Direttore Responsabile:

Susanna Della Felice

Coordinatore di Redazione:

Lapo Mariani

giurisprudenza

Deposito della copia notificata del ricorso in cassazione priva di attestazione di conformità: non sempre si ha improcedibilità del ricorso (Cass., Sez. Un., 24 settembre 2018, n. 22438)

Con la sentenza in esame le Sezioni Unite della Corte di Cassazione hanno esercitato il potere ex art. 363 c.p.c. di pronunciarsi in ordine al principio di diritto che il giudice di merito avrebbe dovuto applicare, nonostante le parti avessero efficacemente rinunciato al ricorso.

Le Sezioni Unite tornano così sulla questione della procedibilità, ex art. 369 c.p.c., del ricorso in Cassazione predisposto in originale telematico e notificato a mezzo pec, ma depositato, insieme alle copie cartacee del messaggio di pec e delle ricevute di accettazione e di avvenuta consegna, in copia analogica informe (ossia priva dell’attestazione di conformità ex art. 9, L. 53/1994).

Sul punto, la Suprema Corte ribadisce che, seppur in una dimensione esclusivamente analogica (i.e. cartacea) qual è il giudizio in Cassazione, è pur sempre ammissibile la formazione digitale del ricorso e il suo deposito in copia cartacea autenticata.

Ciò premesso, in primo luogo, le Sezioni Unite escludono l’improcedibilità del ricorso nel caso in cui il ricorrente depositi il ricorso notificato via pec in copia analogica informe, nell’ipotesi in cui il controricorrente destinatario della notifica (i) depositi la copia notificata del ricorso da questi ricevuta, ritualmente autenticata, o (ii) non disconosca la copia informe del ricorso depositata dal ricorrente.

Per pervenire a tali conclusioni, la Suprema Corte richiama un proprio risalente orientamento secondo cui “il deposito nella cancelleria della Corte di Cassazione di una copia informe del ricorso, anziché, ai sensi dell’art. 369 c.p.c., comma 1, dell’originale, non determina improcedibilità del ricorso medesimo, qualora non vi siano dubbi sulla conformità all’originale della copia” (sulla base di tale orientamento è stata considerata sufficiente ai fini dell’art. 369 c.p.c. la cd. copia velina del ricorso, ossia la copia del ricorso munita della dichiarazione dell’ufficiale giudiziario attestante solo l’avvenuta notifica).

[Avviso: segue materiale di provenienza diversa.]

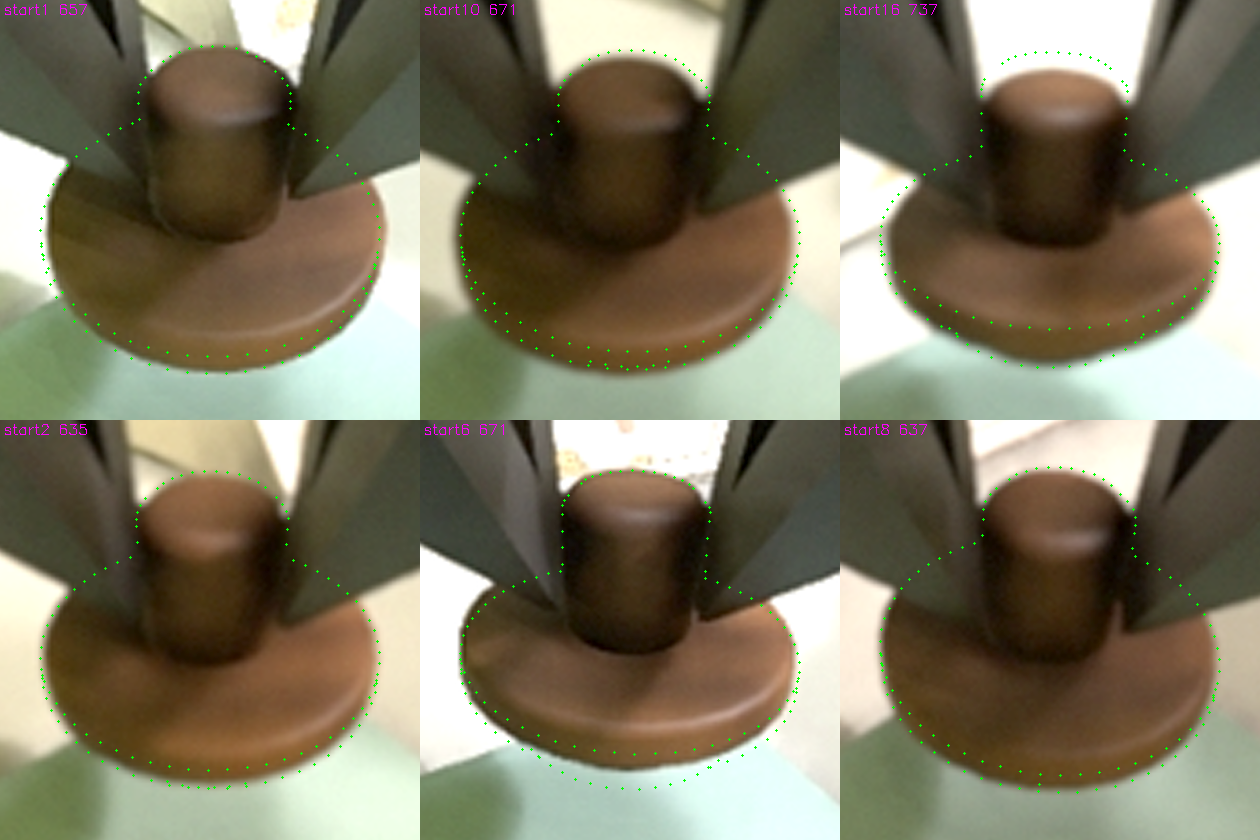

Nel caso di specie (ossia nel caso di deposito di copia informe del ricorso in cassazione notificato via pec), osserva la Suprema Corte, la verifica della conformità tra la copia del ricorso depositata e l’originale notificato può esser effettuata solo dal controricorrente: ciò in quanto l’originale informatico del ricorso è lo stesso che il controricorrente ha ricevuto.

Inoltre, la circostanza che non sia possibile effettuare depositi telematici nel giudizio in Cassazione impedisce all’organo giudicante di avere materialmente l’originale informatico, con conseguente valorizzazione del compito di verifica posto in capo al controricorrente anche dall’art. 23, comma 2, del codice dell’amministrazione digitale.

In ogni caso, precisano le Sezioni Unite, non potrà aversi procedibilità del ricorso ove la relativa copia notificata (informe o meno che sia) venga depositata oltre il termine previsto dall’art. 369 c.p.c.

Su tali premesse, conclude la Suprema Corte, possono ipotizzarsi ulteriori fattispecie in cui il deposito del ricorso notificato in copia informe non determini, di per sé, l’improcedibilità del ricorso.

In particolare, ove anche solo uno dei destinatari della notifica a mezzo pec del ricorso nativo digitale non si costituisca in giudizio, il ricorrente avrà l’onere di depositare, ex art. 372 c.p.c., l’attestazione di conformità mancante sino all’udienza di discussione o alla camera di consiglio. In difetto, il ricorso sarà dichiarato improcedibile.

Ancora, nel caso in cui il controricorrente disconosca la conformità all’originale della copia analogica informe del ricorso depositata, sarà onere del ricorrente, nei medesimi termini di cui sopra, depositare l’attestazione di conformità mancante. In difetto, il ricorso sarà parimenti dichiarato improcedibile.